Labelling imaging datasets on the basis of neuroradiology reports: a validation study
David A. Wood, Sina Kafiabadi, Aisha Al Busaidi, Emily Guilhem, Jeremy, Lynch, Matthew Townend, Antanas Montvila, Juveria Siddiqui, Naveen Gadapa,, Matthew Benger, Gareth Barker, Sebastian Ourselin, James H. Cole, Thomas C., Booth

TL;DR
This study validates the use of NLP for labeling neuroradiology MRI datasets, showing high accuracy for binary labels but variable results for detailed labels, and highlights the importance of specialist involvement.
Contribution
It provides a thorough validation of NLP-based labeling, compares specialist and non-specialist performance, and offers tools for streamlined report labeling.
Findings
Binary labels are highly accurate when derived from reports.
Granular labeling accuracy varies by category.
Non-specialist labeling reduces downstream model performance.
Abstract
Natural language processing (NLP) shows promise as a means to automate the labelling of hospital-scale neuroradiology magnetic resonance imaging (MRI) datasets for computer vision applications.

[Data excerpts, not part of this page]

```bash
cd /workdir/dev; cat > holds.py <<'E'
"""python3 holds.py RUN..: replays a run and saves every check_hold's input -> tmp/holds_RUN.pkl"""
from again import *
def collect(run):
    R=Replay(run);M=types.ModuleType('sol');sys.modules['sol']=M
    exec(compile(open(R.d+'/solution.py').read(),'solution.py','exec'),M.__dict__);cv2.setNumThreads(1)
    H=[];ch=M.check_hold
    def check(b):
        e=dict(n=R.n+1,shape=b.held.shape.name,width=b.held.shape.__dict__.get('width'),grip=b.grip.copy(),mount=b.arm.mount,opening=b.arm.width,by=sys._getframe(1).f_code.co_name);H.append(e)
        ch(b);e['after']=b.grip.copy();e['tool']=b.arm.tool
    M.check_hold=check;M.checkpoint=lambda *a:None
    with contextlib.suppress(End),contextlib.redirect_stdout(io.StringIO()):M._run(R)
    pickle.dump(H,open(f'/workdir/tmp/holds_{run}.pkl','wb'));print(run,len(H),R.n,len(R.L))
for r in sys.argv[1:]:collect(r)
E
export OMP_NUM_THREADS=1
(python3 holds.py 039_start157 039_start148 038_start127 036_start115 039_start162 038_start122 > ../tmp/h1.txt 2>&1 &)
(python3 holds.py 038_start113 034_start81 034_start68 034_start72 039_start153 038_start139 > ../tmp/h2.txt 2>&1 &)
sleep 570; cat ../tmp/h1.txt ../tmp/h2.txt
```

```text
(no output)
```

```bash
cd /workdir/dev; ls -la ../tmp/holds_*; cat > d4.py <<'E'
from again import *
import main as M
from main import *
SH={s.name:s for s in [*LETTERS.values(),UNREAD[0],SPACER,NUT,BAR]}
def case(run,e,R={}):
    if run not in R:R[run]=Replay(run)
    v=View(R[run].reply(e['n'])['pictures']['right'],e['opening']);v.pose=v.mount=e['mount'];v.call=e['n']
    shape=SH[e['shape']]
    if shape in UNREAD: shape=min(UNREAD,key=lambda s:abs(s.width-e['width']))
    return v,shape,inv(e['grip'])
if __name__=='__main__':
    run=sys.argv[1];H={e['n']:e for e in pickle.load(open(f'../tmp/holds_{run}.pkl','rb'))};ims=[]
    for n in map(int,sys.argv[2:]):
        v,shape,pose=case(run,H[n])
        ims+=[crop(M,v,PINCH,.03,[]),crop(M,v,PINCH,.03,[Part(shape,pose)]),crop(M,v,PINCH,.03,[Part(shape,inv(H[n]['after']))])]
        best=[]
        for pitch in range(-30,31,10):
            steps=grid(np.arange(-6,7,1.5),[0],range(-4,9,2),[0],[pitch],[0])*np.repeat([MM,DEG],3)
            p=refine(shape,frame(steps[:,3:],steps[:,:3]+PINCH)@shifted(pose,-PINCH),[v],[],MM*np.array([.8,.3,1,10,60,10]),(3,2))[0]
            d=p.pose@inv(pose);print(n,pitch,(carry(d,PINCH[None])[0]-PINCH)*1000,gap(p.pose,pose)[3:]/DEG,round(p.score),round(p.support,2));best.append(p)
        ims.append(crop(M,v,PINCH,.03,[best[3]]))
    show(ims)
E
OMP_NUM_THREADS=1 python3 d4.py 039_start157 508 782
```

To date, however, there has been no thorough investigation into the validity of this approach, including determining the accuracy of report labels compared to image labels as well as examining the performance of non-specialist labellers. In this work, we draw on the experience of a team of neuroradiologists who labelled over 5000 MRI neuroradiology reports as part of a project to build a dedicated deep learning-based neuroradiology report classifier. We show that, in our experience, assigning binary labels (i.e. normal vs abnormal) to images from reports alone is highly accurate. In contrast to the binary labels, however, the accuracy of more granular labelling is dependent on the category, and…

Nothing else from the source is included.